1.1 Inverse Kinematics:
Different from most IK approaches that solve joint positions for the entire 
trajectory a priori, we solve for joint velocity on each tick and then 
integrate to get joint positions. This way, we can will get smooth joint 
trajectories. It also responds fast, and allows the high level controller to 
change objectives midway through a motion. We formulate the IK problem as a
Quadratic Programming problem, which minimizes a quadratic cost subject to 
linear constraints. The unknown for QP consists of all the joint velocities 
(20, without the neck joints) and six velocities for the floating pelvis (qdot). 
The quadratic cost mostly penalizes center of mass, hand, foot or individual 
joints velocities from the desired values given by the high level controller. 
Joint limits are treated as joint limits. On every tick, we solve this QP to 
get a new qdot, and use it to integrate to get a new position (q) for all the 
joint position and pelvis position and orientation. The joint positions are 
passed to the servo as targets.

1.2 Walking:
The operator will specify forward and turning velocities for walking, and the 
high level controller will generate a sequence of foot steps which are then 
used to generate swing foot and Center of Mass (COM) trajectories. These 
trajectories are computed using a Linear Inverted Pendulum (LIPM) model, which 
is a common approach for flat floor static walking.
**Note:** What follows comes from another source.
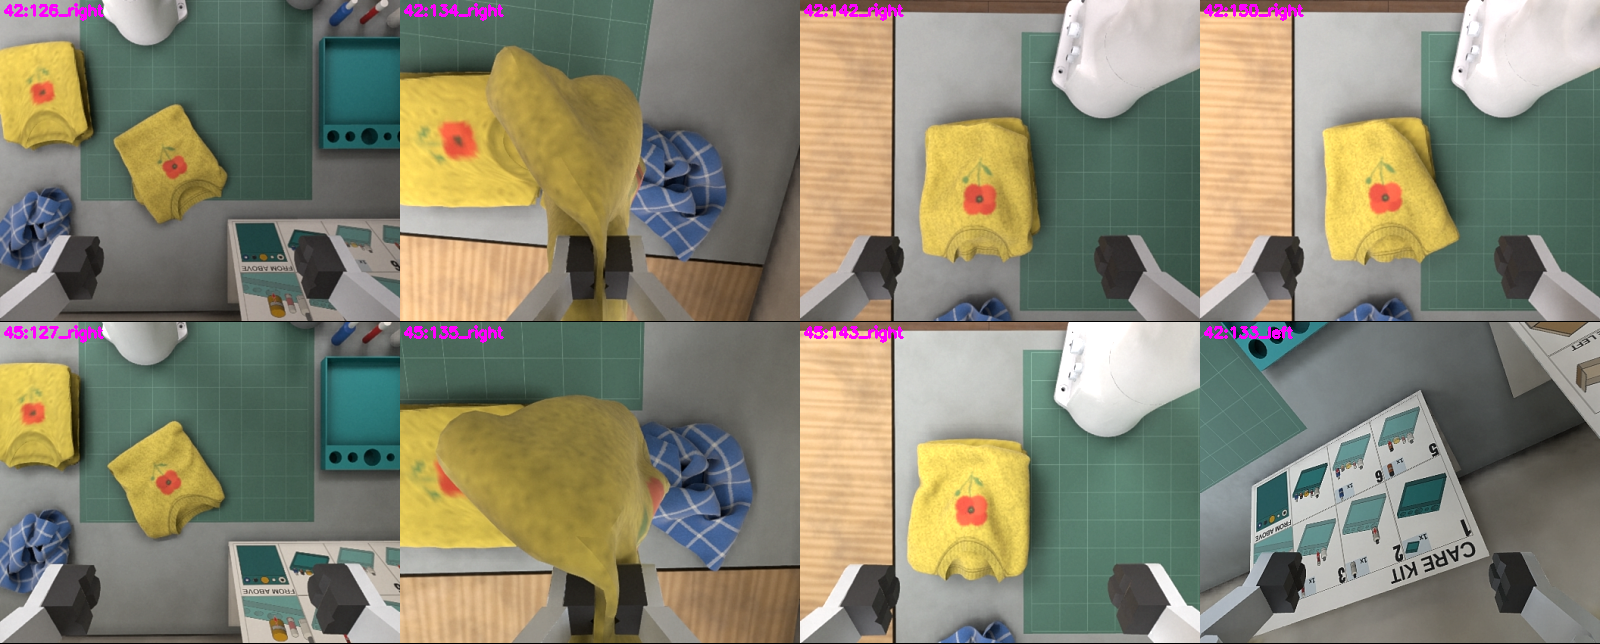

These trajectories are then
passed to inverse kinematics. 

1.3 Gesturing:
In gesturing mode, the high level controller generates trajectories by a 
quintic spline with the current states and stored desired states as knot
points. The user have control over all 8 arm joints, torso orientation (RPY), 
pelvis position relative the to the middle of the foot (XYZ) and 3 neck joints. 
IK will compute the leg joints, using pelvis position and torso orientation 
instead of leg joints makes scripting / puppetry easier. 

1.4 Scripting / puppetry
You can run bin/test_puppet to start puppetry. The arms and neck are loose.
After you pose the robot, hit Enter to save all the current joint positions in
a file in conf/puppet. The positions are appended to the end of the file. The
order of joints: 6 left leg, 6 right leg, 4 left arm, 4 right arm, 3 neck. 
For specific joint, check include/jimmy/JimmyCommon.h under Joint. For the 3 
letter encoding, the last 2 stands for the type of joint. FE is pitch, Z is yaw, 
AA is roll, where X axis points forward, Y points to the left, and Z points up.
The first letter encodes which joint, H for hip, K for knee, A for ankle, S for
shoulder, E for elbow. 

1.5 Servo communication
We use USB2Dynamixel usb adaptor to talk to the servos. The servo supports sync 
write instruction but not sync read, which means we can write to a large number 
of servos in 1 big packet (fast), but have to sequentially query individual
servo for feedback (slow). The current implementation writes target position to 
all servos at 100 Hz, but only reads encoders from 2 servos in a round robin 
way. 

2. config files format. 
conf/
  IK.cf: weights for IK
  plan.cf: parameters for walking, i.e. swing length, step size etc
  poses.cf: pose file. Each line specifies a desired pose. 
            First 8 numbers are arm joint angles. 
            Next 3 are torso RPY.
            Next 3 are pelvis position (XYZ) relative to the middle of 
              the feet.
            Next 3 head angles. 
  gestures.cf: Each line represents a gesture, which is a list of two 
            numbers. This first number is the index to the line number in 
            poses.cf (0 index), and the second number is the length in 
            seconds. 
  puppet: temp file that stores the logged joint positions when in puppetry 
          mode. 

3 ROS messages
The message definition is in msg/jimmy_command.msg
The message has 1 int for its type, and variable number of doubles parameters 
that are used for neck motion or steering walking. 


4. Examples
4.1 bin/test_puppet 
For puppetry. Press Enter to save a pose.

4.2 bin/test_jimmy 
Main code. Starts the robot in standing mode. The user can send ROS messages
to change mode or give commands.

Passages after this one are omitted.